Именно эта улыбка и подвела окончательную черту под прежним состоянием Володи в качестве претендента на сердце Ольги и возвела его в ранг полноправного претендента на ее руку. Которую она ему вскоре с радостью и протянула для традиционного обмена кольцами.
Если разобраться, то женщина, чье мнение было так важно для Ольги, та, кого она называла тетей, не была даже ее родственницей. Правда, тетя Нина заменила ей родную бабушку, папину маму, умершую, когда Оля была совсем маленькой. Но если придерживаться реалий генеалогических, то их родственником был лишь дядя Дима, хотя отдаленную степень его родства с ее отцом Ольга тоже так и не смогла уяснить. А тетя Нина была просто женой дяди Димы. Но для Ольги, да и для всех, кто был с ними знаком, именно тетя Нина была центром притяжения в этой супружеской паре. Высокая, статная, державшаяся всегда очень прямо, с умным волевым лицом, которое для тех, кто не знал ее, казалось даже суровым, она невольно привлекала к себе взгляды, где бы ни появлялась. Единственный диссонанс в ее облик вносила собачка — малюсенькая, хрупкая, казалось, наголо остриженная, которую тетя всегда носила на руках. Эту собачку какой-то очень экзотической и редкой породы, вечно дрожавшую от холода и на всех тявкавшую – большинство родных и знакомых дружно не любили и терпели ее неизбежные появления лишь из уважения к тете Нине.

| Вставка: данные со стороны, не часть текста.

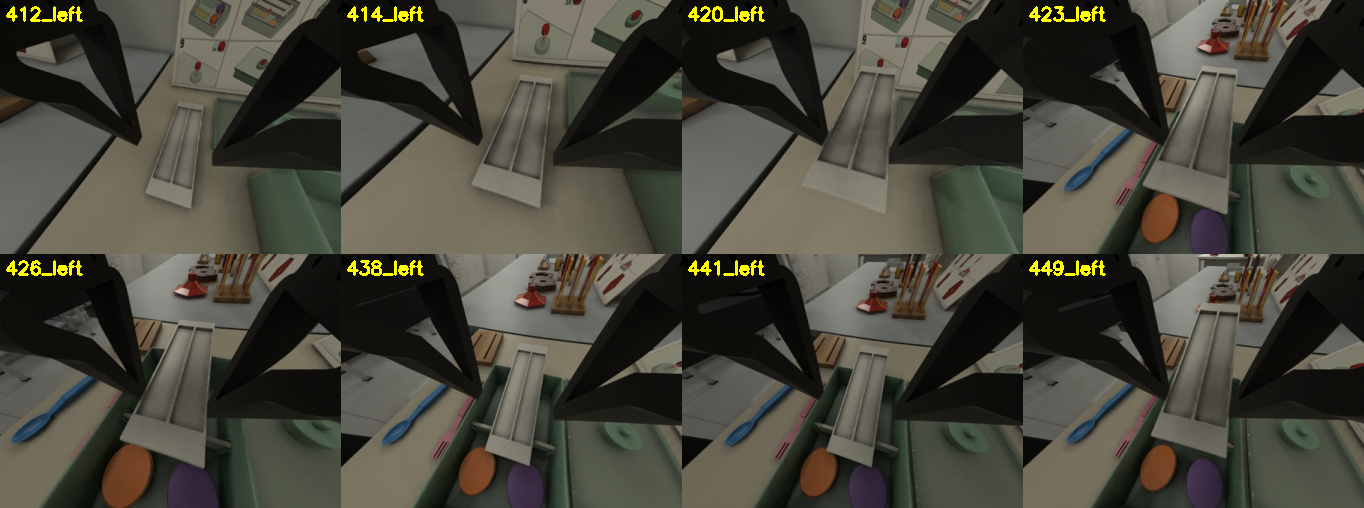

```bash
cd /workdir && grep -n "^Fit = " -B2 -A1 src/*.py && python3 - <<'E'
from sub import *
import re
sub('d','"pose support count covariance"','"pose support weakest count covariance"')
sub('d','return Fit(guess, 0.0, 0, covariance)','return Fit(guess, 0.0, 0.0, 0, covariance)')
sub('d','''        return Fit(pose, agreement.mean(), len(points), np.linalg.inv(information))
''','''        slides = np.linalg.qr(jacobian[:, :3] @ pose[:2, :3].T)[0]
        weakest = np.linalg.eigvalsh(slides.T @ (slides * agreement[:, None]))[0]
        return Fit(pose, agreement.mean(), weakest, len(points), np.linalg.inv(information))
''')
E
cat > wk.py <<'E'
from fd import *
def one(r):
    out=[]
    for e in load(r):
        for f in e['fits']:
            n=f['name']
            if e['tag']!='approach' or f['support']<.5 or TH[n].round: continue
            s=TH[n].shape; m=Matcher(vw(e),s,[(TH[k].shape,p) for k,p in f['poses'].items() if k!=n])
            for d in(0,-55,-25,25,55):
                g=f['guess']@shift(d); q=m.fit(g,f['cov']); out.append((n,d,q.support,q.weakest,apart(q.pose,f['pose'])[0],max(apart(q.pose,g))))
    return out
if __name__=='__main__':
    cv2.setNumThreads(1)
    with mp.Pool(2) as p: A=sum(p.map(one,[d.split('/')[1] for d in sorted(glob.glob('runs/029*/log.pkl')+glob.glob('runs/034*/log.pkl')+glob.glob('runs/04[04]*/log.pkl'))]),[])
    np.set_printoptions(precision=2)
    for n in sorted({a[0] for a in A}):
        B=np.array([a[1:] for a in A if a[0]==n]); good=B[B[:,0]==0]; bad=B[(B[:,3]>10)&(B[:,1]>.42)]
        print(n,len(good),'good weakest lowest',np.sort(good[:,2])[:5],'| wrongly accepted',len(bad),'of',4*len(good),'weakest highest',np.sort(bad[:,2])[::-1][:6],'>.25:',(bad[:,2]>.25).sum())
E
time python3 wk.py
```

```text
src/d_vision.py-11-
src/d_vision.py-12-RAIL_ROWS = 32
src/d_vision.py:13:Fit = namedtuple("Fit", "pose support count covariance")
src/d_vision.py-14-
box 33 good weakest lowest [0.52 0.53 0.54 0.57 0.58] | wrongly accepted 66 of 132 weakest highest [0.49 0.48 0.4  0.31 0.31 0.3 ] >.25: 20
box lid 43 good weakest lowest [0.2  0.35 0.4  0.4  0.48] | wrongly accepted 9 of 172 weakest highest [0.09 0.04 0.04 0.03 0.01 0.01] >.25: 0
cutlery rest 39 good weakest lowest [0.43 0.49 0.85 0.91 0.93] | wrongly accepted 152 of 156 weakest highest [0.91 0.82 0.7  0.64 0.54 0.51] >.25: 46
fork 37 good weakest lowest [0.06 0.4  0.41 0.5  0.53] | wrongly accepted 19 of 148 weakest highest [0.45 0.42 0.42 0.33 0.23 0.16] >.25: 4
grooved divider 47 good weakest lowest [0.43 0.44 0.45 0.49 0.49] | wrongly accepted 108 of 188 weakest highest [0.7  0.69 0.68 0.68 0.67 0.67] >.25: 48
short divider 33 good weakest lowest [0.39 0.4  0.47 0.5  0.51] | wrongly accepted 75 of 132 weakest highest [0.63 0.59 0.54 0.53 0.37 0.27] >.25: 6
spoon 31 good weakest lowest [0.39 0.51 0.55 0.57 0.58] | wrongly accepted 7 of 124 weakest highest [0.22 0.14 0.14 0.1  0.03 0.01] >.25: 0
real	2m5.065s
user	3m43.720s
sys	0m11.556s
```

Не прилагая к этому никаких видимых усилий, никогда не повышая голоса, сохраняя невозмутимость, даже когда ее теряли представители сильного пола, тетя стала самым уважаемым членом большого семейного клана. Именно ее прихода в гости ждали, именно ее ехали навестить летом на дачу, а зимой в маленькую коммунальную комнатушку у Курского вокзала, где на входной двери было, как минимум, семь звонков. Именно ее мнения хотели услышать, именно к ней обращались за советом и помощью.
Иногда было достаточно одного ее слова, фразы, чтобы все стало на свои места. Так было, например, когда Оля вернулась из Англии, где она провела с родителями несколько лет. Оля долго очень скучала по этой стране, по своей жизни там. И, рассказывая о Лондоне, она то и дело говорила: «У нас в Лондоне». Однажды тетя, услышав это, внимательно посмотрела на нее и сказала: «Не у вас, а у них». И одной этой фразы вдруг оказалось достаточно, чтобы понять: лондонская жизнь – в прошлом, и это уже не ее жизнь. Ее –Москва, новая школа, новые друзья.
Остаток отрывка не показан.